会社の上司は、秀作と西城の所属する開発課の課長の、ふたりだけだった。しかも、会場では部長でも課長でもなく、会社の先輩の一人として招待された、秀作は満足だった。
三時から始まったパーティーが終わったのは五時半過ぎだった。
二次会に参加する者が多かったが、氏家沙智子と門脇朋美、そして立川美南は、秀作と一緒に阪急電車で京都に帰った。

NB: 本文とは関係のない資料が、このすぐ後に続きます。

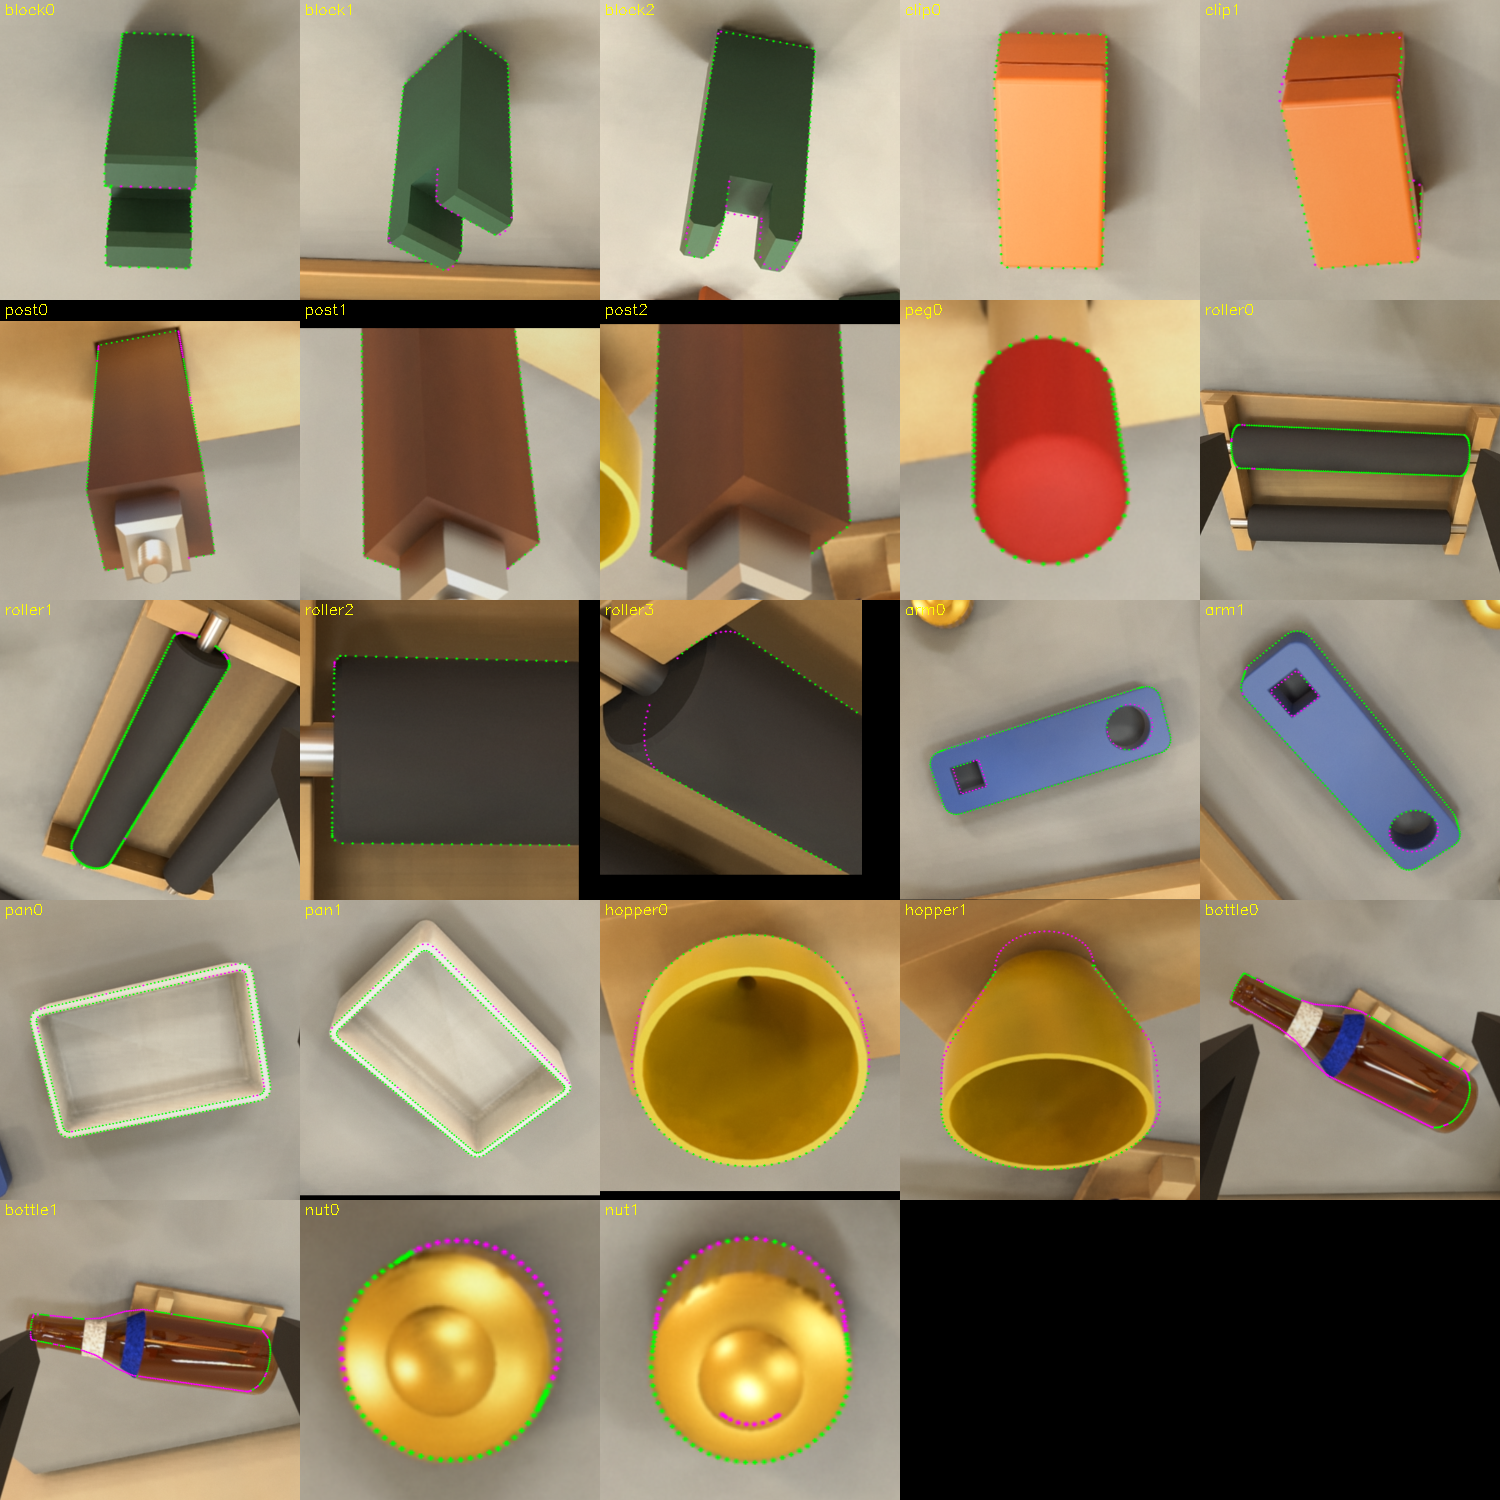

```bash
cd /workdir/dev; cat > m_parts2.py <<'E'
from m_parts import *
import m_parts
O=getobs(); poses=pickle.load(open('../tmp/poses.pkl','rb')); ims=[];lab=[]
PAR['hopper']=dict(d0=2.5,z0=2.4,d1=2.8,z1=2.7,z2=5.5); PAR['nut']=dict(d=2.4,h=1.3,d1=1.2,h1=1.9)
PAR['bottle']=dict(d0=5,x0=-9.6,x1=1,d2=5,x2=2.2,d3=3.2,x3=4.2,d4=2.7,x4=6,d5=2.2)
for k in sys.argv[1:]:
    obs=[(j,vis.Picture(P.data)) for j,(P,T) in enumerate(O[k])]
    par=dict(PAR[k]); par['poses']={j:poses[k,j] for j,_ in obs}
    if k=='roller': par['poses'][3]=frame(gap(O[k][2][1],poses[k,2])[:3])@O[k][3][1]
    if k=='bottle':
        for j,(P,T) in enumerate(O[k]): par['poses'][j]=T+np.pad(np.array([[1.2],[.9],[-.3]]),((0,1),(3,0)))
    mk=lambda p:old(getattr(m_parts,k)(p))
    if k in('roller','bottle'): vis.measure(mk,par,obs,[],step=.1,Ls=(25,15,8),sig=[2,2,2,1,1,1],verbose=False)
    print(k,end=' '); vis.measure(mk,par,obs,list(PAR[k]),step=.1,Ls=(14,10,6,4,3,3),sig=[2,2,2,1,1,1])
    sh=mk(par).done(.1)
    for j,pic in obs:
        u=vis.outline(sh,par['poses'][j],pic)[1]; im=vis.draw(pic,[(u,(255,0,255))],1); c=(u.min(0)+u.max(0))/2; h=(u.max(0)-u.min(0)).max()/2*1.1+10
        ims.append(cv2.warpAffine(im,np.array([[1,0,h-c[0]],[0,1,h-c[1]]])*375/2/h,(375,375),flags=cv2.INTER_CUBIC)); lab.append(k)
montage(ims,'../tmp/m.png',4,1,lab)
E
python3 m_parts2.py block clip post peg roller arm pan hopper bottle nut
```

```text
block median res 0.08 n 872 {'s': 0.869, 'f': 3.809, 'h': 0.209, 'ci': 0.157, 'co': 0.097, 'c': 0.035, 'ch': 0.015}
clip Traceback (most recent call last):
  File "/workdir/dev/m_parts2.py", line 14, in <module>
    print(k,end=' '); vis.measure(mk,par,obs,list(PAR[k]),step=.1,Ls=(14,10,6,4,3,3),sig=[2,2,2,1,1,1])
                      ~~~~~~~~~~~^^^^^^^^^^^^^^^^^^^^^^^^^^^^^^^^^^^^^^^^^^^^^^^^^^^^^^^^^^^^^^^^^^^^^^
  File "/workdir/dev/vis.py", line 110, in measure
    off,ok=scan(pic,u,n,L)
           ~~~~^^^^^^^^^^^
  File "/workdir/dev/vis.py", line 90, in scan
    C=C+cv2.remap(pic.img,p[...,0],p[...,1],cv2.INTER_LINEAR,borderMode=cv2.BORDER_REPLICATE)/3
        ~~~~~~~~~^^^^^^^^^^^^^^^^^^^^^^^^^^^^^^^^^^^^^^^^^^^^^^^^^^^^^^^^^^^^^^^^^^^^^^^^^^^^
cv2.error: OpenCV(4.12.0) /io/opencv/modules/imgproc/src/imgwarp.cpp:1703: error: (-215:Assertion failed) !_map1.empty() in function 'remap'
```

烏丸駅で下車した三人は、秀作に、何処かに連れて行って欲しいと言った。
秀作が電話をして、連れて行ったのは、いつものスタンドバーだった。
土曜日であることと、この店では何時ものことで、夕刻早くからの客は居なかった。
マスターは、コースターを四個並べて待っていてくれた。
「君原さん、今夜は、華やかですね、こんな店に来るファッションじゃない、僕もスーツにバタフライ.ボゥでもした方がよかったですね」
「会社の同僚の結婚披露パーティーの流れでね、もう、飲んでいるから、お嬢さん達には、軽いのを作ってあげてくれますか?」
「かしこまりました、皆さん、任せて頂いて宜しいですか?」
三人は「はい」と言って肯づいた。
「紹介しておくよ、氏家沙智子さん、門脇朋美さん、立川美南さん、わが社の有能な社員だから、宜しくね……」
「わかりました、君原さんの付けで何時でも気が向いたら、いらしてください……」
「なんてことを、それを言うなら、マスターがごちそうしますからの方がいいと思うけどね……」
朋美だけが、明るく、はしゃいでいた。沙智子と美南は、元々静かなタイプだった。
ふたりは微笑みながら朋美の話しを聞いていた。
朋美は、この場で自分だけに恋人がいないことを、冗談めかして面白おかしく話していた。
マスターが言った。
「朋美さん、自分を茶化しては良くないな、間もなくですよ……。そのときは、ここに報告に来なさい、オリジナルカクテルで祝ってあげよう」
不思議な表情でマスターを見詰めた朋美に、秀作が言った。
「よかったね、マスターにそう言われたひとは、必ず好いひとが見つかるジンクスがあるんだよ。特にマスターがオリジナルカクテルを作ってあげようと言ったカップルは、半年以内には、婚約まで行っているんだ……」
「ほんとなんですか?、嬉しいわ、でも、オリジナルカクテルを作って貰えないカップルも居るんですか?、わたしには、何か良くないことみたいな感じがするわ……」
マスターがグラスを拭きながら言った。
「逆ですよ、オリジナルカクテルを考える前に、一緒になってしまうんだから……」
秀作が言った。
「そう、そんなカップルには、後で考えてくれるんだね……。この店のリウォードって、何の意味か知っているかい?、氏家さんは駄目だよ、英文科だから……」
美南が不思議そうに言った。
「英語ですよね、門脇さんのお話しとオリジナルカクテルに関係があるんですか?」
秀作が言った。
「少しはあるかな、立川さん、いい勘をしているよ、考えてご覧?」
美南は真剣に考えていた。
マスターは笑顔で、グラスを拭き続けていた。
秀作が言った。
「時間切れだね、氏家さん、教えて上げてよ」
我慢しきれない美南が、カウンターに乗り出すようにして言う。
「教えて下さい、氏家さん……」
「ご褒美のこと……」
朋美が納得したように言った。
「信じていいのかしら、凄く酔いそうな感じ……、マスターから後光が射しているわ……」
マスターが顔を上げて言った。
「悪い酔い方だなぁ、僕のこの頭をそんな風に言うなんて、君原さん、社員のマナー教育に問題がありそうですね、でも、面白いジョークだ」
マスターはグラスと布をカウンターに置くと、薄くなった頭の後ろで、両方の掌を広げてひらひらと動かした。珍しく、ご機嫌の様子だった。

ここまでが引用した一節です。